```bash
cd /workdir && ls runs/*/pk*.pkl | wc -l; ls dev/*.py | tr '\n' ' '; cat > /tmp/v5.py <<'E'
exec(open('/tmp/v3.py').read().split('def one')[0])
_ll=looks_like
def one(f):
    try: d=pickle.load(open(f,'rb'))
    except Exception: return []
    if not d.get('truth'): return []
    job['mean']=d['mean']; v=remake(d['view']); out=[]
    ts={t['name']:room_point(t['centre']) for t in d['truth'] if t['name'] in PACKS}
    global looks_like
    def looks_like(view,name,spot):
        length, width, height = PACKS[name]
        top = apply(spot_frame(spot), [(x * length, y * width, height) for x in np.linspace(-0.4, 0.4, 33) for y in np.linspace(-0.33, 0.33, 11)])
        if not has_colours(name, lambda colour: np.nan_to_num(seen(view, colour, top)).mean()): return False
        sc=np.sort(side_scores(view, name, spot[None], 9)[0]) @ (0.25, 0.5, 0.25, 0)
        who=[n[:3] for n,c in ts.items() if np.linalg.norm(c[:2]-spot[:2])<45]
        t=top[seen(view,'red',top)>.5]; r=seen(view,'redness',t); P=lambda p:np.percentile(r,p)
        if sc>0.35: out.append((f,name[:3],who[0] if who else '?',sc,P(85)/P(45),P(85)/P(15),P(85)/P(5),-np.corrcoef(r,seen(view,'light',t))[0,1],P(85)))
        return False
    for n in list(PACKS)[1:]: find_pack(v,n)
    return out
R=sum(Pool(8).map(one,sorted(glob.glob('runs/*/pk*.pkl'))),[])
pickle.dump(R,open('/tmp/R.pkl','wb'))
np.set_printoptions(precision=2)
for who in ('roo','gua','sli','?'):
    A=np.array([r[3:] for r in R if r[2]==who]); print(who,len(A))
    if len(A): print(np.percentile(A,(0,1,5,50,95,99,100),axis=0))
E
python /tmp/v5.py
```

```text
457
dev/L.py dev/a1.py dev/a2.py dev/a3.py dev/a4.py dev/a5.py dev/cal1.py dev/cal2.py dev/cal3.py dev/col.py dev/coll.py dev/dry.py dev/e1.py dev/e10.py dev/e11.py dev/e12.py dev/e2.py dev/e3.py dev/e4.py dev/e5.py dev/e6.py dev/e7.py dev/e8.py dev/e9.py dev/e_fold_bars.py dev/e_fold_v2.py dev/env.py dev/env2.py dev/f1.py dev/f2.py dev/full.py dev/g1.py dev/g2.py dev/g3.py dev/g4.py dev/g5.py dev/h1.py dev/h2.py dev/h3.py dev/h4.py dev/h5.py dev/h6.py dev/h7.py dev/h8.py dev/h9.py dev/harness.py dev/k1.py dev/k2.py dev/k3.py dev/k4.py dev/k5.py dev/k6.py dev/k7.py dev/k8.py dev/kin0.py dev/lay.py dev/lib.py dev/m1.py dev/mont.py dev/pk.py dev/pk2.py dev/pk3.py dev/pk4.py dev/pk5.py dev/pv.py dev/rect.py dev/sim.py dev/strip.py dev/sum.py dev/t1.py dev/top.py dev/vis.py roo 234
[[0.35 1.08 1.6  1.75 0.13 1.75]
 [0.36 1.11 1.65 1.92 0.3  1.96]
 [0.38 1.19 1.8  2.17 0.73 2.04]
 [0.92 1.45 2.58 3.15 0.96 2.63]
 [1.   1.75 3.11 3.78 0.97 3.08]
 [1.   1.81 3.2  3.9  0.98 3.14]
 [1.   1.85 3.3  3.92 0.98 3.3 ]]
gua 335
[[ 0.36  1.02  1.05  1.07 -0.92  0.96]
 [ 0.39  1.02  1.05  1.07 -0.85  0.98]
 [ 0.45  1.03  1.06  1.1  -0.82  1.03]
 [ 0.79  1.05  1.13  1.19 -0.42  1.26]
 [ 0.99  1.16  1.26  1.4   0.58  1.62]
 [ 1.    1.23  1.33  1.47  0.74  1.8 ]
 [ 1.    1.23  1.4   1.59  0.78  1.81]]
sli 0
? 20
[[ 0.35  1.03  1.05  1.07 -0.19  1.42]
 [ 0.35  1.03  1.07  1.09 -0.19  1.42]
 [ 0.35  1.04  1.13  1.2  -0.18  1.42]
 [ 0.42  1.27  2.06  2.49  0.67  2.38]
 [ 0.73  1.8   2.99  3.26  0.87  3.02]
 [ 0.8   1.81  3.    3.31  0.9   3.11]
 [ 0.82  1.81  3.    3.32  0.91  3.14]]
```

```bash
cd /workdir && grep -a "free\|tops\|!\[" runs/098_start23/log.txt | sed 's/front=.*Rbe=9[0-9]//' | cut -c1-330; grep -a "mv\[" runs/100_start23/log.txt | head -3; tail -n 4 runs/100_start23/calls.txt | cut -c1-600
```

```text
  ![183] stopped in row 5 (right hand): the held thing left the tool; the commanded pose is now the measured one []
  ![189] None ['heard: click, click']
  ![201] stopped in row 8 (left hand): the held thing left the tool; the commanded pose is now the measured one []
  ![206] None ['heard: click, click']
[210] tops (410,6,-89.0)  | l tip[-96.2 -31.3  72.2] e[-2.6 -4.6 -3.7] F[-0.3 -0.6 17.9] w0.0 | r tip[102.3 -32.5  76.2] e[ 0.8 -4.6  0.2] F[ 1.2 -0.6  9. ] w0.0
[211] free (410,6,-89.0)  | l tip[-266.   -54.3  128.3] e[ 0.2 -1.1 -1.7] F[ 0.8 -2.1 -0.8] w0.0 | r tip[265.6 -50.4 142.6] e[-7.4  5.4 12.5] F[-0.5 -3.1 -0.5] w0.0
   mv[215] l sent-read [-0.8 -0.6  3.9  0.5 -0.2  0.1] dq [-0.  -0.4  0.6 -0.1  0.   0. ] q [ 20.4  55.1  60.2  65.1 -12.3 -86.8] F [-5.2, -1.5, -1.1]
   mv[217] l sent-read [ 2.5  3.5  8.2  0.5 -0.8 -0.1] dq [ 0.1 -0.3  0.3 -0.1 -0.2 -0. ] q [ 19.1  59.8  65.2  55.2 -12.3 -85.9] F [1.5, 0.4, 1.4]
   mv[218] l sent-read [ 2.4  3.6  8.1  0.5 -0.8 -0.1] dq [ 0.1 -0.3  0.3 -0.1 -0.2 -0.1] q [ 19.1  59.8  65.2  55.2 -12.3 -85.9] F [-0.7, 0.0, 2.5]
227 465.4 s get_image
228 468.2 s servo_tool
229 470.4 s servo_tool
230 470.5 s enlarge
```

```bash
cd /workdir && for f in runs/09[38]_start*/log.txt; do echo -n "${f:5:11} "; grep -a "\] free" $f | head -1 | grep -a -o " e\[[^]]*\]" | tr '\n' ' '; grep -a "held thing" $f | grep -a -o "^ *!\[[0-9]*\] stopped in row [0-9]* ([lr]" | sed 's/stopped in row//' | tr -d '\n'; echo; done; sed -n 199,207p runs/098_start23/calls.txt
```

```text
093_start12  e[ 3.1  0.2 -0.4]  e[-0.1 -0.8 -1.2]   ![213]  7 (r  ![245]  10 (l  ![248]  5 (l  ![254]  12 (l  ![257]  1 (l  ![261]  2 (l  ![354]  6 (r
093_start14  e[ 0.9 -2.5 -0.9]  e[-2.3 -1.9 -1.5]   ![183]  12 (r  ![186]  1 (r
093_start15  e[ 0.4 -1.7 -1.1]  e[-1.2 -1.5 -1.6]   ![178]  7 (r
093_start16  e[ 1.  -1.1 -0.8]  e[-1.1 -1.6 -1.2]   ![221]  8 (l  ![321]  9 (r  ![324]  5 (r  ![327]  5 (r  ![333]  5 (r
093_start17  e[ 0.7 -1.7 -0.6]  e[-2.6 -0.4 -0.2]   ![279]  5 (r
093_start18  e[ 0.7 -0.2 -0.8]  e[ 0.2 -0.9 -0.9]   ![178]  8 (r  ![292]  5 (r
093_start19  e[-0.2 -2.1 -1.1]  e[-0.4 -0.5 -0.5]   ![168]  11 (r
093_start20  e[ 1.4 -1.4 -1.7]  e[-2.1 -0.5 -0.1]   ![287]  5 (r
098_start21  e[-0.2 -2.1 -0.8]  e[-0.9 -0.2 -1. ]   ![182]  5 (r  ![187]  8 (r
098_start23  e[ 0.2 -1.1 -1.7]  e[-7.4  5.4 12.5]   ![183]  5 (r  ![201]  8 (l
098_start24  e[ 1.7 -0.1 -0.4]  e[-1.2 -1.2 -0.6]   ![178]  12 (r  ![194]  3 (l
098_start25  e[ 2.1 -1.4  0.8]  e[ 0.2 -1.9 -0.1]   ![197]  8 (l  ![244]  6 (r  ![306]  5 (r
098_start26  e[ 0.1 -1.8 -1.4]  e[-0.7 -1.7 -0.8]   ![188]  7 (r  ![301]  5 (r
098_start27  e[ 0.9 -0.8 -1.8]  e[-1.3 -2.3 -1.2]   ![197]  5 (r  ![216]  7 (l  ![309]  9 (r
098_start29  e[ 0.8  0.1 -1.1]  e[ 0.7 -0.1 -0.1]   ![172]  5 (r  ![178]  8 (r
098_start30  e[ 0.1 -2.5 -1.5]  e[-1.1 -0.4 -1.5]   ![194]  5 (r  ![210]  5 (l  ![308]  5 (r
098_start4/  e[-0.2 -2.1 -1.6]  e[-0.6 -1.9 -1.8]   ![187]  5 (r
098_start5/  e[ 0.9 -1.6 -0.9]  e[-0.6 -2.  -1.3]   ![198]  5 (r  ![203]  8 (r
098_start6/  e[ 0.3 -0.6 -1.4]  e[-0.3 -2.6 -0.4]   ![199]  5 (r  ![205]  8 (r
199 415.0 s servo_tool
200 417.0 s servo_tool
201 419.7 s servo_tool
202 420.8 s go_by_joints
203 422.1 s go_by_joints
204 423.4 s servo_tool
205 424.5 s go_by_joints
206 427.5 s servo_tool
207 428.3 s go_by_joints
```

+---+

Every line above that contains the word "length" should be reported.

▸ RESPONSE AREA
        length, width, height = PACKS[name]
        top = apply(spot_frame(spot), [(x * length, y * width, height) for x in np.linspace(-0.4, 0.4, 33) for y in np.linspace(-0.33, 0.33, 11)])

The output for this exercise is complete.